Selecionado para o Ventana Sur Animation!, filme de Rafhael Barbosa reflete sobre resistência negra e marca novo momento da animação brasileira
Lucia Barbosa
A animação “Utopia”, novo projeto do cineasta alagoano Rafhael Barbosa, foi selecionada para o Ventana Sur Animation!, seção dedicada à promoção do cinema e da televisão latino-americanos dentro do principal mercado audiovisual de Buenos Aires. A informação foi divulgada pela revista norte-americana Variety em 3 de novembro de 2025. O evento, considerado um dos mais importantes espaços de negociação e coprodução do continente, reúne projetos em busca de visibilidade e parcerias internacionais.
O longa, escrito por Barbosa em parceria com Werner Salles, se passa em 1695 e acompanha uma família de pessoas escravizadas que organiza uma rebelião para fugir em busca do Quilombo dos Palmares — descrito pelo diretor como “o refúgio mais antigo e organizado para africanos escravizados fora da África”. Inspirado em uma das maiores histórias de resistência negra do Brasil, o filme propõe uma releitura simbólica e poética do quilombo.

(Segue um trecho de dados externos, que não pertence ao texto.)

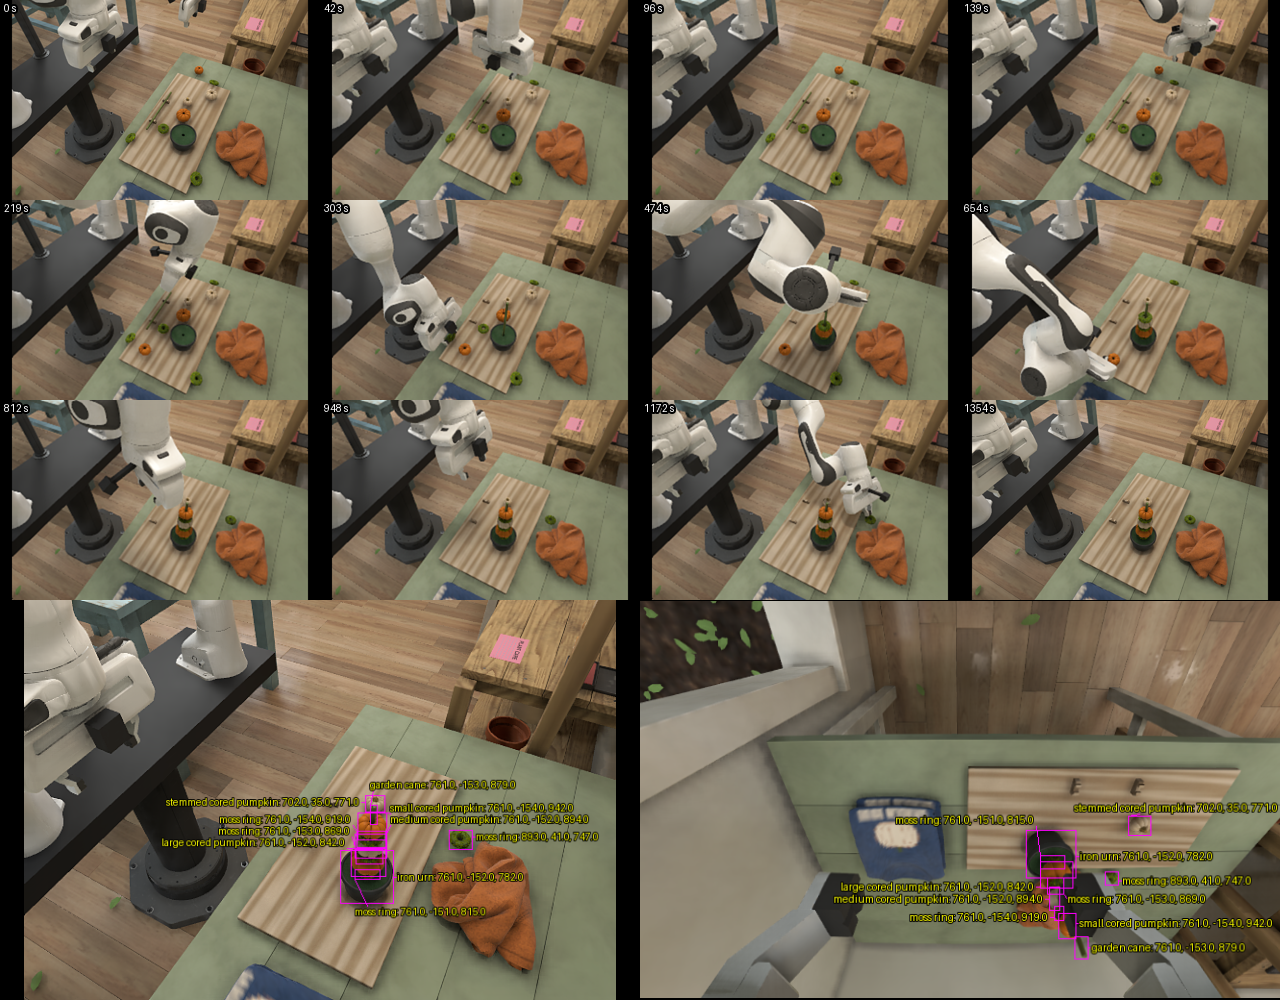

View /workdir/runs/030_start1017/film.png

Em entrevista à Variety, Barbosa explicou que o projeto mescla técnicas de animação 2D recortada com quadros oníricos desenhados à mão, permitindo transitar entre o real e o espiritual. “A camada dos sonhos nos dá liberdade para experimentar estilos mais subjetivos e poéticos”, afirmou. As referências incluem o brasileiro Uma História de Amor e Fúria (Luiz Bolognesi), Apocalypto (Mel Gibson), Zarafa (Rémi Bezançon e Jean-Christophe Lie) e, principalmente, a animação angolana Nayola: Em Busca da Minha Ancestralidade, de José Miguel Ribeiro.
Além de sua estética híbrida, “Utopia” se destaca pela representatividade dentro de um setor historicamente excludente. “A animação é um dos segmentos mais elitistas de uma arte já elitista como o cinema, e há uma notável falta de profissionais negros”, afirmou Barbosa. “Um dos pontos fortes do filme é justamente reunir uma equipe de animadores negros em torno de um projeto sólido.”
Entre os nomes confirmados estão Rejane Faria, conhecida por Marte Um (Gabriel Martins) e A Melhor Mãe do Mundo (Anna Muylaert), e o apresentador franco-angolano Matamba Joaquim, além do animador Anderson Mahanski, criador da série Super Drags (Netflix), que atua como diretor de animação e produtor associado.
A presidente da Associação Brasileira de Cinema de Animação (ABCA), Adriana Pinto, que também integra a produção de “Utopia”, avaliou à Variety que o setor vive “um momento de reafirmação e busca por maturidade”. Segundo ela, o Brasil vem se consolidando como um dos principais polos ibero-americanos de produção, apesar das dificuldades estruturais. “O país está avançando com séries e longas autorais, participando de coproduções internacionais, ainda que o financiamento público e os salários sigam desiguais e concentrados nas regiões Sul e Sudeste”, disse.

“Utopia” é uma produção da La Ursa Cinematográfica, selo criado por Barbosa em Maceió, em coprodução com o Estúdio Núcleo Zero e a Grão Filmes. O projeto recebeu apoio do Fundo Setorial do Audiovisual (FSA/Ancine) e da Lei Paulo Gustavo, via Governo de Alagoas, além do Prêmio Guilherme Rogato da Prefeitura de Maceió.
A La Ursa, que se define como uma produtora voltada a artistas negros emergentes, busca desconstruir estereótipos e consolidar Alagoas como um novo polo criativo no cinema brasileiro. “Esperamos estabelecer parcerias sólidas de coprodução e crescer em competitividade internacional”, afirmou Barbosa.
O reconhecimento de “Utopia” reforça o momento de renascimento do cinema alagoano, seis décadas após Cacá Diegues — um dos fundadores do Cinema Novo — projetar o estado no mapa da sétima arte. Em 2025, Alagoas teve presença histórica no Festival de Cannes, com três produções exibidas em diferentes mostras: A Vaqueira, a Corista e o Porco, de Stella Carneiro; Não Estamos Sonhando, de Ulisses Arthur; e Infantry, de Laís Araújo.
A Variety observa que essa efervescência faz de Alagoas um novo território de criação negra e nordestina no cinema contemporâneo. “Utopia”, com seu olhar para o passado e suas ambições estéticas globais, é mais que um filme — é um símbolo dessa virada.
Fonte: Variety (“Brazilian Afrofuturist Animation ‘Utopia’ Adds Rejane Faria, Matamba Joaquim Ahead of Ventana Sur”, por Rafa Sales Ross, 3 de novembro de 2025).